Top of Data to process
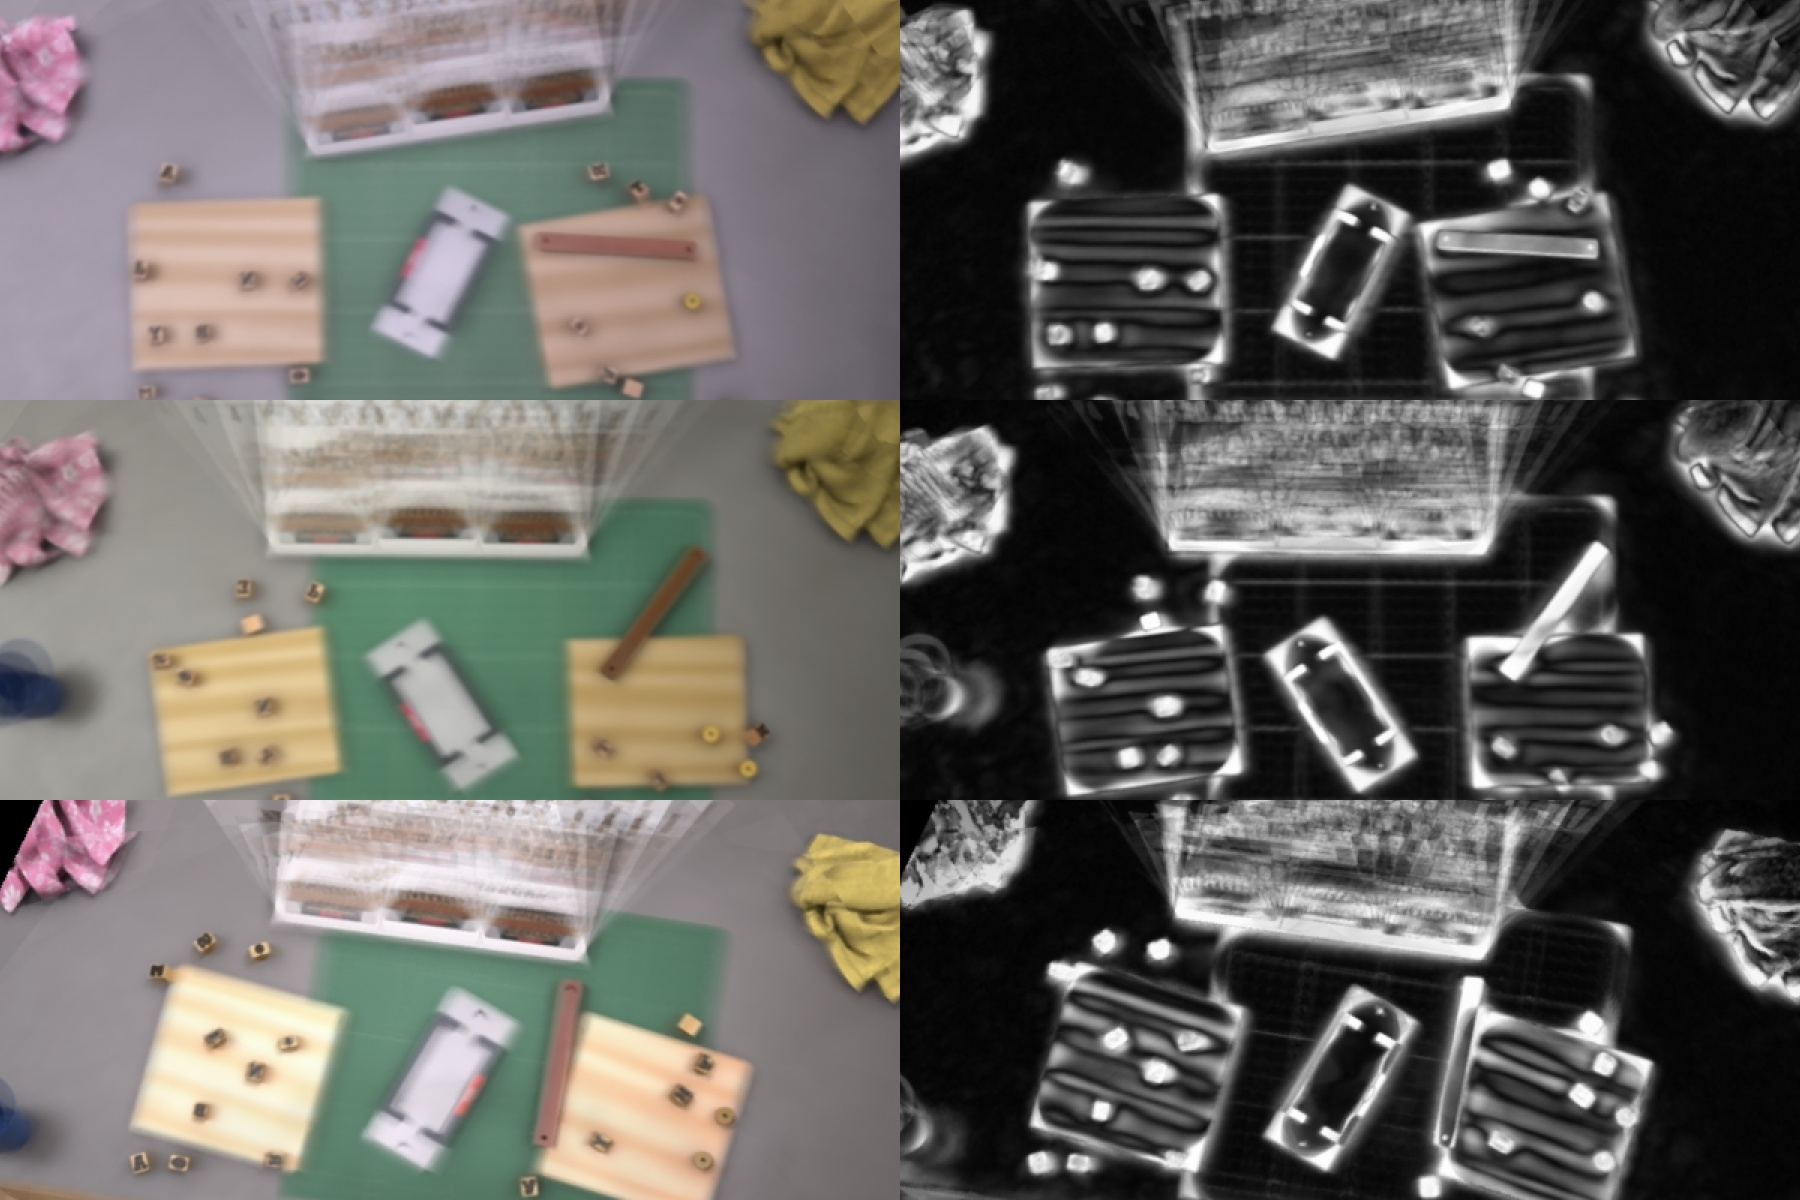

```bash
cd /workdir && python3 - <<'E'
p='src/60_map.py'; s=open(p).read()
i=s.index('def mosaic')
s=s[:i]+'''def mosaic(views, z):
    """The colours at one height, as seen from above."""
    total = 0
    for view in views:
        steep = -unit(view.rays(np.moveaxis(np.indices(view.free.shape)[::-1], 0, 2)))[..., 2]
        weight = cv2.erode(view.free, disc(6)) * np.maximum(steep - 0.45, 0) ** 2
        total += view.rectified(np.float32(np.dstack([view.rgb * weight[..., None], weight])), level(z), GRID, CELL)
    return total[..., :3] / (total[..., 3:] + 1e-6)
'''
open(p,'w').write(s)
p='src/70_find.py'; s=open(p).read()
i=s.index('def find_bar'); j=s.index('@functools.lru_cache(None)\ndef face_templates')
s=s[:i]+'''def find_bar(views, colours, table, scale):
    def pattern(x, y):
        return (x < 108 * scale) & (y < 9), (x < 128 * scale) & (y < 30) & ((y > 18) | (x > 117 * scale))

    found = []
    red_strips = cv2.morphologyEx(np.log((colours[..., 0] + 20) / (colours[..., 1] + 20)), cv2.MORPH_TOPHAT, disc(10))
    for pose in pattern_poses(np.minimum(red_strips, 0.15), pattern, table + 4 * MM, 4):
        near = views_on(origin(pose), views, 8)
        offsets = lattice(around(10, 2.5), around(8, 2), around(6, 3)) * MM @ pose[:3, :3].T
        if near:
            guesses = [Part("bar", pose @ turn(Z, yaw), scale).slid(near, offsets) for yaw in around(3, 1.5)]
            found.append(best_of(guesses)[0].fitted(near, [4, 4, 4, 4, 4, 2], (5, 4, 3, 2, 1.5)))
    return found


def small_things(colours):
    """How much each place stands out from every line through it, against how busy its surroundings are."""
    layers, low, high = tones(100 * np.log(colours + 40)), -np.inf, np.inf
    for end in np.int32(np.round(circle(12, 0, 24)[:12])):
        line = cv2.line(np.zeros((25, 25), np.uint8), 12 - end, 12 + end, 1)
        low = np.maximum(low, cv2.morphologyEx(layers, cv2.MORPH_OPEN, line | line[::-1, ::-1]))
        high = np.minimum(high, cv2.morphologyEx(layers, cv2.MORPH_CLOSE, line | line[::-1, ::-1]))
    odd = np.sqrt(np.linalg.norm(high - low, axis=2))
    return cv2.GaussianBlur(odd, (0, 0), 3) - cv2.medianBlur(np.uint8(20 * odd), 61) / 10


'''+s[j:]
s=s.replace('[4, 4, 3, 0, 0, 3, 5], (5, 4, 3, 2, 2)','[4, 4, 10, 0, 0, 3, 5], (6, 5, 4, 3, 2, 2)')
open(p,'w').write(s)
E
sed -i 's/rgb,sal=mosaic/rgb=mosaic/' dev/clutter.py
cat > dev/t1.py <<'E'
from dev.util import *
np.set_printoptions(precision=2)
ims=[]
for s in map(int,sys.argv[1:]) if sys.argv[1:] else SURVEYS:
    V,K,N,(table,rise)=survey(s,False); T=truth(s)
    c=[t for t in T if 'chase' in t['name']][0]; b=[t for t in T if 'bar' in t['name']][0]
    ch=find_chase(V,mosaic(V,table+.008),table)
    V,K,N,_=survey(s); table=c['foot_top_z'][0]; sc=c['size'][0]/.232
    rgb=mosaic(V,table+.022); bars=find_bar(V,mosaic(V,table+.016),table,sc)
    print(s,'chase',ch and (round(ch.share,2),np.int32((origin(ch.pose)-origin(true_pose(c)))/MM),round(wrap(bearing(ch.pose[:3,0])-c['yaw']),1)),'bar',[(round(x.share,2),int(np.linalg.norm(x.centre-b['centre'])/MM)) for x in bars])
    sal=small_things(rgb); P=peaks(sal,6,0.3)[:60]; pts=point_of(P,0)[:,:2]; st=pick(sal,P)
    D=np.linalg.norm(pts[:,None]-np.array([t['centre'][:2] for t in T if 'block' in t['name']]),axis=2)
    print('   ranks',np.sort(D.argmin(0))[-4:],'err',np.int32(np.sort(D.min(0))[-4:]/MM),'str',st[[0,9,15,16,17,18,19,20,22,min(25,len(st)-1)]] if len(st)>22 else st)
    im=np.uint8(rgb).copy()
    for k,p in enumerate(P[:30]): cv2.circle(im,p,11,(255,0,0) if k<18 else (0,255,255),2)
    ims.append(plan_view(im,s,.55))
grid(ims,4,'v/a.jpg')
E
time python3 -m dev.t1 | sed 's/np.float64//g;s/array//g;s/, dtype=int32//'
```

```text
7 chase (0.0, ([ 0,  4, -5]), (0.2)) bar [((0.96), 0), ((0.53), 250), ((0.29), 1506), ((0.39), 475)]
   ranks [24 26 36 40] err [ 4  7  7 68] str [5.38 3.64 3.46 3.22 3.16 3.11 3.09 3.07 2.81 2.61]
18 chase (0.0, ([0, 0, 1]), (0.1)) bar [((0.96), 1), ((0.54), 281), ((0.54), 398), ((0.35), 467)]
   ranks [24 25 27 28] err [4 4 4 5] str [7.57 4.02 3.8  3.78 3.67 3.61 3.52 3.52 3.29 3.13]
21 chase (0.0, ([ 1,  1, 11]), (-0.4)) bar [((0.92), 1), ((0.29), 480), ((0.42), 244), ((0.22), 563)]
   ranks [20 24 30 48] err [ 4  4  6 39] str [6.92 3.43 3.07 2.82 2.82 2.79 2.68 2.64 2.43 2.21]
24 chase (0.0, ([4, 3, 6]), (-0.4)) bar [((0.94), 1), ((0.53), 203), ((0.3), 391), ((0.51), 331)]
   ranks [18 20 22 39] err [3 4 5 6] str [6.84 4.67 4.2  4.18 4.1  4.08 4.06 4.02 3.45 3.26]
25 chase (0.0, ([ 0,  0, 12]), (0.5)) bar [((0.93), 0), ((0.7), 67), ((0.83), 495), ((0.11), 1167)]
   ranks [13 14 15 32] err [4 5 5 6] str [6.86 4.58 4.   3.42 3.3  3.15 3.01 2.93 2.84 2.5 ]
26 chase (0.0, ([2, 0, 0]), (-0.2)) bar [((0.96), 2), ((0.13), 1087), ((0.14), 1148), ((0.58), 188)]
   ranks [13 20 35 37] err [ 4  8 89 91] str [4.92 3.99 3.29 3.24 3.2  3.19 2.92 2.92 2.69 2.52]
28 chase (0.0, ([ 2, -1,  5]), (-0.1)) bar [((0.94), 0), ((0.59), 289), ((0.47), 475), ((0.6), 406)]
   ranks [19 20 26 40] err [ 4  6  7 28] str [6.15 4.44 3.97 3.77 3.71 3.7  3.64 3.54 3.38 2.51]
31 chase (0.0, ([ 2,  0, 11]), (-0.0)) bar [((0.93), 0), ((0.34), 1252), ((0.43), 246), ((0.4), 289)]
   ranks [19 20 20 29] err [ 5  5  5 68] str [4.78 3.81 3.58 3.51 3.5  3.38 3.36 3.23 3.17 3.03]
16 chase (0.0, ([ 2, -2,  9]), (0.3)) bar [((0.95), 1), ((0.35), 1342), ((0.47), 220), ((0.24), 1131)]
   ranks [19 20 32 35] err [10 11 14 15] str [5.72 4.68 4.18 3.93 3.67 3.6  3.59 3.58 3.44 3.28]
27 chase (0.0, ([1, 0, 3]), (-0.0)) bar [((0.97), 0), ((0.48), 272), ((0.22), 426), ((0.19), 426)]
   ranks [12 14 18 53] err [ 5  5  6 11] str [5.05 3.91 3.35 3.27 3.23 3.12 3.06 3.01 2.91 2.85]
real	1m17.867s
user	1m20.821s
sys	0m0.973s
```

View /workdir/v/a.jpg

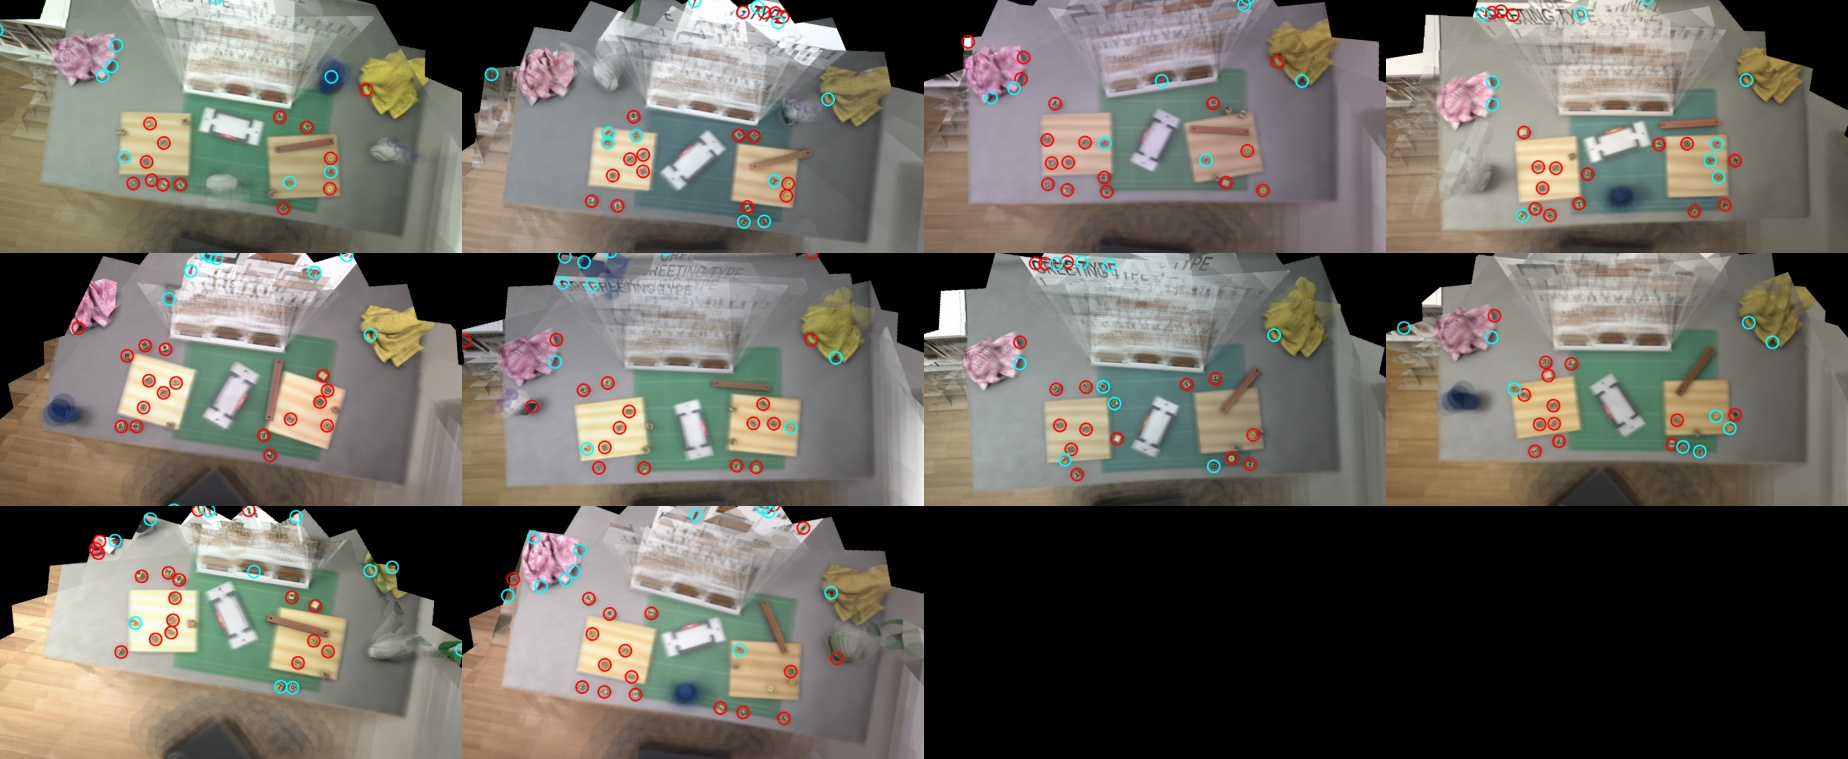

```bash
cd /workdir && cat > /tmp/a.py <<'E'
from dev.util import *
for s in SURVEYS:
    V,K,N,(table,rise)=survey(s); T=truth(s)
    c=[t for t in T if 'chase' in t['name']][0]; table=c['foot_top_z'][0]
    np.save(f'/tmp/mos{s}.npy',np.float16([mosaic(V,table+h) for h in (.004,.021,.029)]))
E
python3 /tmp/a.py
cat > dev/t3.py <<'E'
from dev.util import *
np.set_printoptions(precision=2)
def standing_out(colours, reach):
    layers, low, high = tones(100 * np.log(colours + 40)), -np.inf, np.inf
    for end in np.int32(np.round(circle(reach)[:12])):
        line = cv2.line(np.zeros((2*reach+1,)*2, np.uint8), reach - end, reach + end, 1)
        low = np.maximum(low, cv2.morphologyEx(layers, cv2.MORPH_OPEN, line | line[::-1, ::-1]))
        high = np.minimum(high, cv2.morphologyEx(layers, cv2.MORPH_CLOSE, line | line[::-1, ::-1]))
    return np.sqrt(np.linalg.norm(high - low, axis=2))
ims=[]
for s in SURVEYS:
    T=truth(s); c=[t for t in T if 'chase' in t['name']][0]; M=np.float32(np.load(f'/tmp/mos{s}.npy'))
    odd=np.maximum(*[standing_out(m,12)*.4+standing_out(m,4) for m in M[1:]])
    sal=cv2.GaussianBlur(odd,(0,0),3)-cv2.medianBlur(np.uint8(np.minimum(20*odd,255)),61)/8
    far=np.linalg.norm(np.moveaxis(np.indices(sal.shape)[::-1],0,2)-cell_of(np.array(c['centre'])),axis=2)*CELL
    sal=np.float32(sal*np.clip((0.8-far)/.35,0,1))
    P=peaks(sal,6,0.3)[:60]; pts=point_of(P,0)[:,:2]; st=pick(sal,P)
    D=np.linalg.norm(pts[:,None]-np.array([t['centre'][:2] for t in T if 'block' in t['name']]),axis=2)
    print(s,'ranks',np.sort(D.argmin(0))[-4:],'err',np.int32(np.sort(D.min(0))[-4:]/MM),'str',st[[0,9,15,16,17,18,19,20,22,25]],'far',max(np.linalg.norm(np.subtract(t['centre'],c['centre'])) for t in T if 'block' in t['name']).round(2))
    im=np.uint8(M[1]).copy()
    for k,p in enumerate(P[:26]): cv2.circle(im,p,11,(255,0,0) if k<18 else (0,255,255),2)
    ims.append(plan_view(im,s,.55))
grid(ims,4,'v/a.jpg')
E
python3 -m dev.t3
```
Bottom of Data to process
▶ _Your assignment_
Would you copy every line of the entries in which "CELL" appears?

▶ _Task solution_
        total += view.rectified(np.float32(np.dstack([view.rgb * weight[..., None], weight])), level(z), GRID, CELL)
    far=np.linalg.norm(np.moveaxis(np.indices(sal.shape)[::-1],0,2)-cell_of(np.array(c['centre'])),axis=2)*CELL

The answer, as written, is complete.